Dinesh Shah, MD, Sanjay Dhandaria, MD, Brij B Agarwal, MD
Piles Clinic Jaipur,Shri sai krupa hospital,Bilaspur Dr. Agarwal’s Clinic, New Delhi, India.
INTRODUCTION
Aim of this study was to evaluate the economic acceptability and advantages of stapled hemorrhoidopexy (SHPXY) in candidates of haemorrhoid surgery from economically backward rural areas of India. Coventional surgery in these areas was the prevailing norm, the cost of stapler in SHPXY being a ciscouraging factor.
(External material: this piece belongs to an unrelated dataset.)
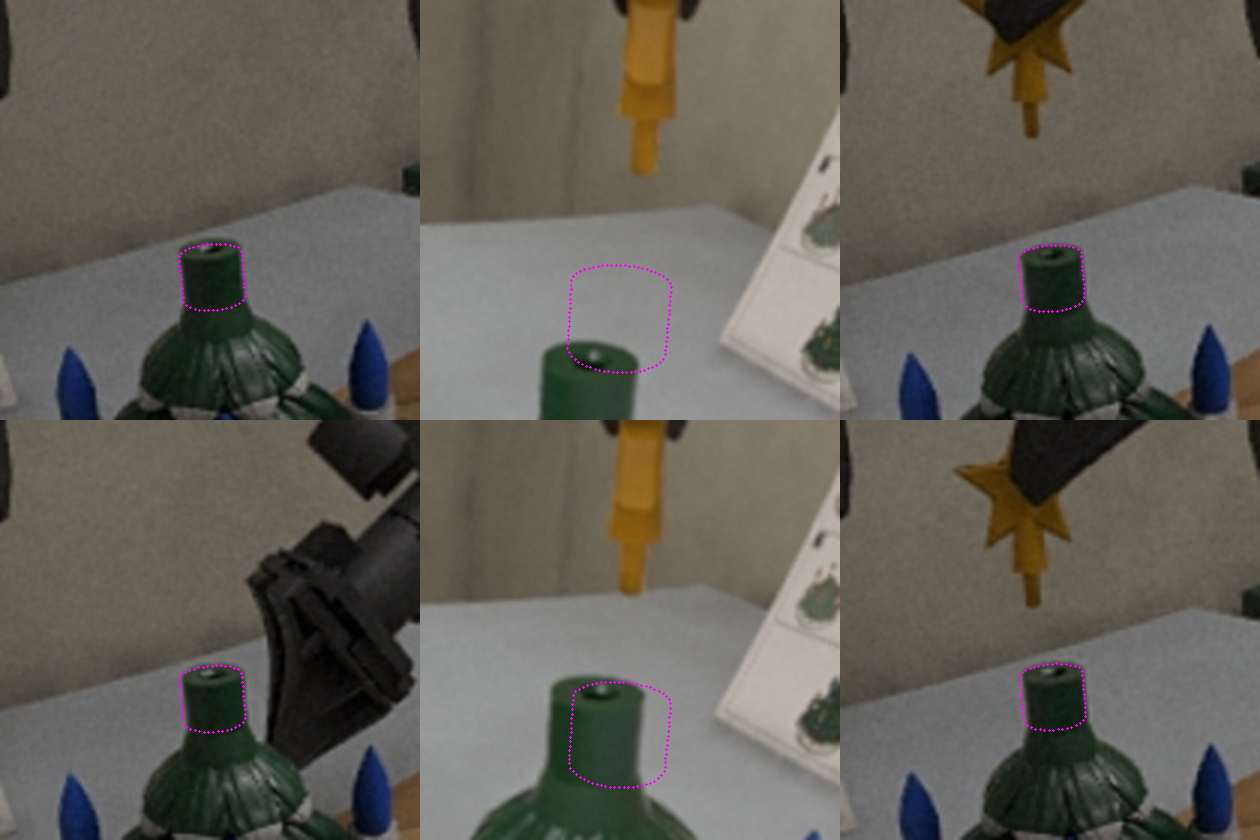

Conventional hemorrhoidal surgery keeps the patients away from their economic activity for a minimum of 3 weeks leading to loss of wages to these.
PROCEDURES AND METHODS
A prospective study, (September 2007-January 2010), on consecutive consenting candidates for haemorrhoid surgery, coming from a rural population having a single earning member in a family, working as manual labourer and earning <500 Indian Rupees (10 US Dollars) per day.
Candidates for a SHPXY were selected following a standard inclusion and exclusion protocol for fast tract day care ambulatory surgery .Failure to discharge from day care, re-intervention for haemorrhage, need for urethral catheterization and number of days to resume normal manual labour were the primary end points from surgeon’s perspective.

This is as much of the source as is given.